We have called ourselves a “bridge-building congregation.” It is right up there on the wall in the lobby. It means, we are seekers. We want to be like God, seeking out connections, with anyone who has lost their connection with God. It means we are going to hang out sometimes with people who are not like us. Maybe even with people we don’t particularly like. It means that our place will be used for parties and will be loud and messy sometimes, just to give one little child a moment of pure joy, losing herself in music and finding a connection with God, whether she knows it or not. Joy is where God is. And filling this space with music and song for the dancing of the little children – well, it doesn’t get much better than this. Is it annoying that they spill things, scatter the pew envelopes and leave socks and mittens behind? Yes. But you know what? I don’t find it annoying at all to clean up after a party. I do it with a smile still on my face. It is a task I do with love. Its like it seals the memory for me. So may I think of the tidying after the children.
Think of the strangers who meet us here every day. Hundreds of people come here to work on recovering their life after addiction or disaster. They come here to find healers among our Parish House Partners. And what shall we say about all those who create and celebrate art here? Or those who walk the labyrinth in the backyard to reconnect with the center? Or what about the grand divine celebration about to break forth from the Mt. Fuji Flowering Cherry trees in the back yard?
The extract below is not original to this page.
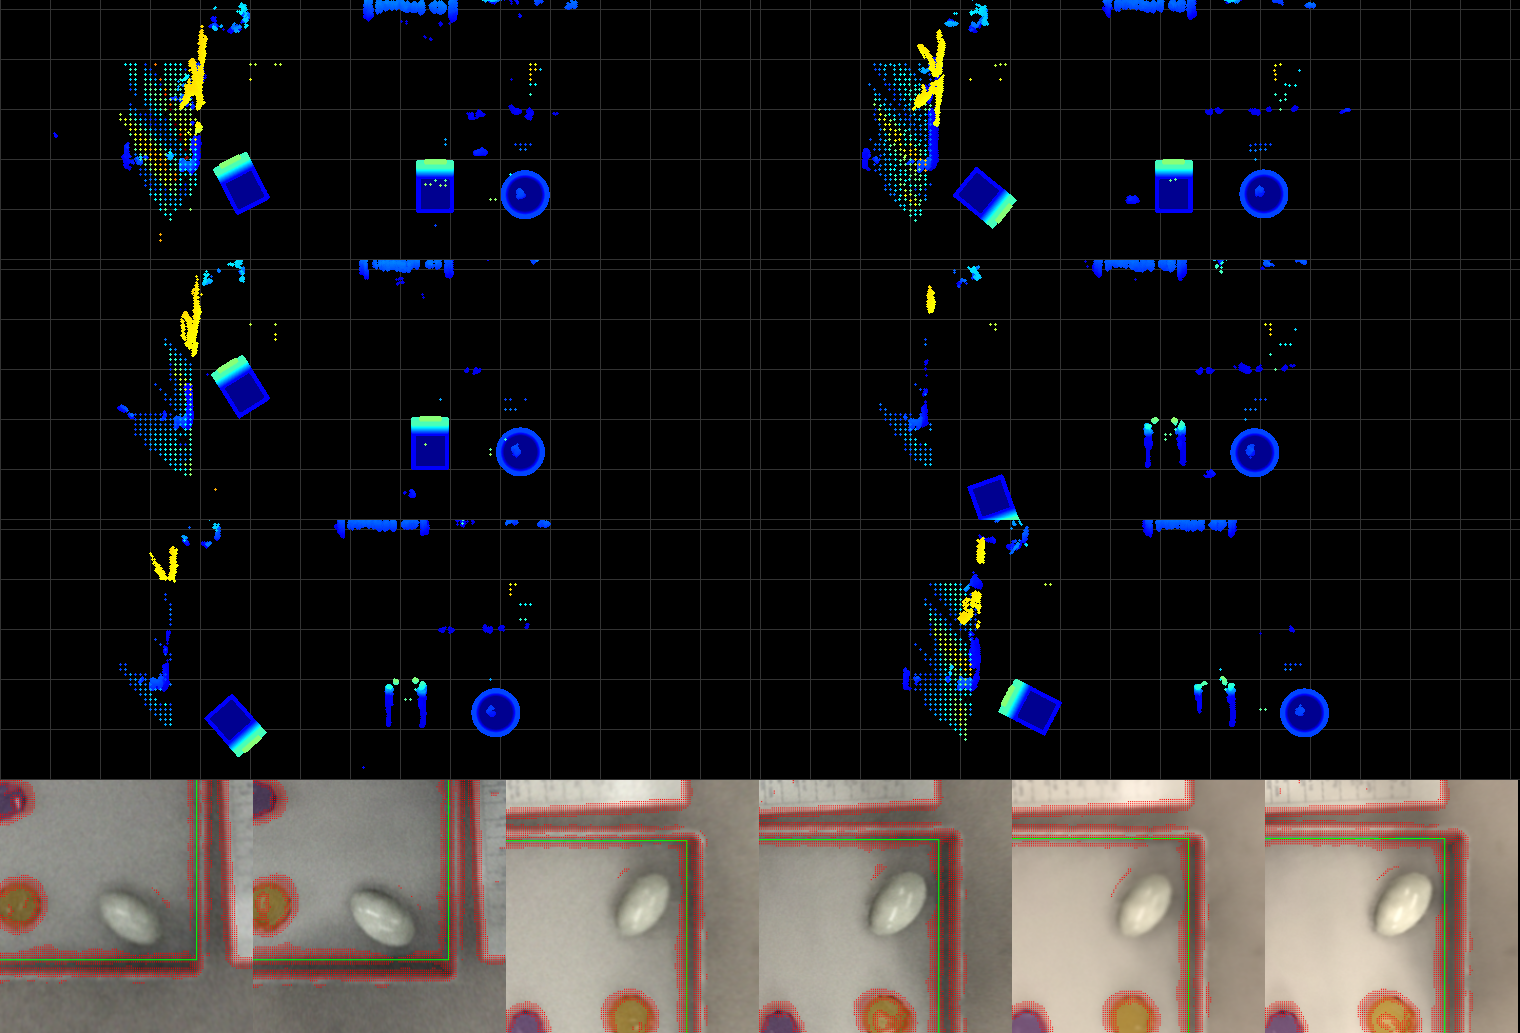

These are days of connecting our stories and finding that we have so much in common. Days of becoming family. And the truth is that these days are around us everywhere and at every moment. Who will you find? Your cat? Your son or daughter, sister, cousin, aunt? Do you feel joy when you walk out of a chance meeting in the grocery store knowing that it brought a smile to your face and to the other? Celebrate! You found someone! Is your step lighter after the Sunday passing the peace and someone said just the right thing? Celebrate! You found someone! Do the angels sing when you notice someone who needs help and you offer it? Celebrate! You found someone! Who will you find next?